Moody's warns Hong Kong banks over increased loans exposure to mainland
Increased exposure to mainland borrowers poses risks to banks, says ratings agency, amid concerns over companies' ability to repay loans
Ratings agency Moody's restated its negative outlook on the city's banking system yesterday in a new report highlighting the risks to lenders over the next 12 to 18 months from rapidly expanding exposure to mainland borrowers.
"Such expansion poses credit challenges as it increases the banks' exposures to China's economic and financial vulnerabilities, and pressures some of the banks' liquidity profiles and capitalisation levels," Moody's experts wrote in a 23-page analysis.
Moody's first issued its health warning on Hong Kong banks in June 2013. Since then the local economy has slowed and mainland loans have swollen while credit conditions have worsened.
Hong Kong's exposure to the mainland grew by 29 per cent in 2013, accounting for 20 per cent of total banking assets, or HK$2.3 trillion, by the end of last year, according to the report.
In a report earlier this month, Fitch Ratings said exposure to the mainland was equivalent to 34 per cent of Hong Kong banks' system-wide assets.

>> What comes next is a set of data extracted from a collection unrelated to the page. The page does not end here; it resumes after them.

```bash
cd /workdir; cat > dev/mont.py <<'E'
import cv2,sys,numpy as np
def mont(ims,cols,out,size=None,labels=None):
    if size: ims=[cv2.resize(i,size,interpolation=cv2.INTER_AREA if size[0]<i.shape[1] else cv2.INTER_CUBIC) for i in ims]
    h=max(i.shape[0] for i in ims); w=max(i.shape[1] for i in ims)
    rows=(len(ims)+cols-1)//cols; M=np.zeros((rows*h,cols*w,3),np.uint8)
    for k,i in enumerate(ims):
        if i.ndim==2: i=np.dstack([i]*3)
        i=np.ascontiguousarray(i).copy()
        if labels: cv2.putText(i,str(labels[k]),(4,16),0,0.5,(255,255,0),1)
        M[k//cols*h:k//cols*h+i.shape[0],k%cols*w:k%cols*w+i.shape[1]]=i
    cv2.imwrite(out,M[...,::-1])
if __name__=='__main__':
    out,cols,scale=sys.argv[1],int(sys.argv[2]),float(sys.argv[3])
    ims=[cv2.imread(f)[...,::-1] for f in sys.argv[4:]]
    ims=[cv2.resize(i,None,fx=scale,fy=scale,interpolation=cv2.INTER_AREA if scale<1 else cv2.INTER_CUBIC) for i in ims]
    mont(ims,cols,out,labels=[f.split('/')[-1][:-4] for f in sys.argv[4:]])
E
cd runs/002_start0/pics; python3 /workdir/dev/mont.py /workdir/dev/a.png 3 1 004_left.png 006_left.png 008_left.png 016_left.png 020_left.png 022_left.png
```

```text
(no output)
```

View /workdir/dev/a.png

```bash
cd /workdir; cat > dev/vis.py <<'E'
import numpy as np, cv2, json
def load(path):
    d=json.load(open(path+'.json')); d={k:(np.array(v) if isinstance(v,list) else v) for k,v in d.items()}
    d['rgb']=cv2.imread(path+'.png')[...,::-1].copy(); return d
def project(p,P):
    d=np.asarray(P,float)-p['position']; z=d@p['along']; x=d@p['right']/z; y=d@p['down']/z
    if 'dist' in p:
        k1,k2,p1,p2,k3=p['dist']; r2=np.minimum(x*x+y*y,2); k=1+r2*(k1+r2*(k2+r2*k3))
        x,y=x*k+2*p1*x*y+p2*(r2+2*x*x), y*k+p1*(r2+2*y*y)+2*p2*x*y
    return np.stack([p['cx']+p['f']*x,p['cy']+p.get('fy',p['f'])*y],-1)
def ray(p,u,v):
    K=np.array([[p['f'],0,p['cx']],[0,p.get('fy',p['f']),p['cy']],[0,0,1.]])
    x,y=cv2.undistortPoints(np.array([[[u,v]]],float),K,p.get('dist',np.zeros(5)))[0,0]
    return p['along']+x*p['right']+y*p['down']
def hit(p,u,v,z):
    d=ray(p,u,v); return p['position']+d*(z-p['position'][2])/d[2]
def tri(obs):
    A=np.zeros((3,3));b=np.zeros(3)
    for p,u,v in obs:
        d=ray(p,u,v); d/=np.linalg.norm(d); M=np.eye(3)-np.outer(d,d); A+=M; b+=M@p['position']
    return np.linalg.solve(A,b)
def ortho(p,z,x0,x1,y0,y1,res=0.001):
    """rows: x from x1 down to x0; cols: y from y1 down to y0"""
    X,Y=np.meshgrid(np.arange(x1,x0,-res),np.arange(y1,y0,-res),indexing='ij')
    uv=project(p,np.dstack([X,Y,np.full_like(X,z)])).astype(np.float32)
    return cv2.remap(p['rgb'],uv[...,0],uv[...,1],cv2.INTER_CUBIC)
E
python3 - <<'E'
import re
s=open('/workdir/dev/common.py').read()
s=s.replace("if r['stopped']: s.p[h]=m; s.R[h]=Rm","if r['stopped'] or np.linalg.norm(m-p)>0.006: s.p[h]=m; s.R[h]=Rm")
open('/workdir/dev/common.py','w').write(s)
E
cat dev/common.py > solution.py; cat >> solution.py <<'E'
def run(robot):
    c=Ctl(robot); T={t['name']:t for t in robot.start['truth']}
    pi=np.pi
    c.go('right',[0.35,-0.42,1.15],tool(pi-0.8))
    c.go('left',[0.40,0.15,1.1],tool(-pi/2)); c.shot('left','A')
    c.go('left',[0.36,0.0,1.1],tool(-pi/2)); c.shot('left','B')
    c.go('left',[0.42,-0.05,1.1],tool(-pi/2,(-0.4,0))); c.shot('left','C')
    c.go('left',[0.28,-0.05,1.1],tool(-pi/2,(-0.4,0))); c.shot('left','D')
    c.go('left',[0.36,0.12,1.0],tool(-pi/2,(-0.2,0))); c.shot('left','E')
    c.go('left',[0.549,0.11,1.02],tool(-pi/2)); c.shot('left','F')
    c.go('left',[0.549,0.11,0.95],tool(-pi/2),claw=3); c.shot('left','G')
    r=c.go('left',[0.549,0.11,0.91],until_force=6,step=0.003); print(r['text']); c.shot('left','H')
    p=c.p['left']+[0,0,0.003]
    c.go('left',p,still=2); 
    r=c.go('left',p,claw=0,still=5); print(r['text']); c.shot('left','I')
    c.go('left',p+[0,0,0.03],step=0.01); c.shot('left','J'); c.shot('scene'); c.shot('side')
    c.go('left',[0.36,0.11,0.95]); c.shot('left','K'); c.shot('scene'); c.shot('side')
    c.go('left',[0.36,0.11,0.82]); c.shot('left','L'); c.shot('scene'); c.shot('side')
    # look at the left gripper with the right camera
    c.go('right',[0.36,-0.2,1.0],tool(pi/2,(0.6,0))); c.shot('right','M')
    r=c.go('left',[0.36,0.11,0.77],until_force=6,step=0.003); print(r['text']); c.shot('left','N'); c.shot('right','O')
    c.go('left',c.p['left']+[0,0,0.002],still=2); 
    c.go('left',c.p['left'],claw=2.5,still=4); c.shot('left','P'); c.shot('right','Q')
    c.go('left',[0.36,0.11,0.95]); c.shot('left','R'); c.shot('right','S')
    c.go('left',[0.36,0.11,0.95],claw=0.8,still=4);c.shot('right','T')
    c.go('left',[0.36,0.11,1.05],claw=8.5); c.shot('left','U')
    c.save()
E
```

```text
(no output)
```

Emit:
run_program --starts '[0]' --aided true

Standard Chartered added to the downbeat banking outlook as it issued a warning to investors that first-half profit would be around 20 per cent below that of the same period last year.
The statement, which came after the Hong Kong stock market closed, sent the bank's London-listed shares tumbling more than 5 per cent to their lowest level since August 2012.
The profit warning also dragged HSBC stock down by around 1 per cent as investors reassessed the risks in the key Asian markets in which both banks earn most of their profits.
The Moody's analysis reflects those concerns, despite signs of stabilisation in Hong Kong property prices and broadly benign credit market conditions.
At the heart of the concern over rapid growth in exposure is mainland firms' ability to repay that debt as the economy there slows and the central government attempts to reform its inefficient state sector.
The key to keeping loan books healthy will be whether a raft of recent efforts to stabilise economic growth on the mainland work, according to Liao Qun, senior vice-president of strategy and planning at Citic Bank.
"If China can maintain above 7 per cent growth this year, then I think the risk is low," Liao told the South China Morning Post. "That means there will be no massive defaults for mainland companies this year." The mainland government has a growth target of 7.5 per cent this year.
The Hong Kong Monetary Authority said the growth in exposure was a "natural consequence" of China's economic development.
"The results of our supervisory works suggest that the risks of mainland-related loans are prudently managed by banks," an authority spokeswoman said.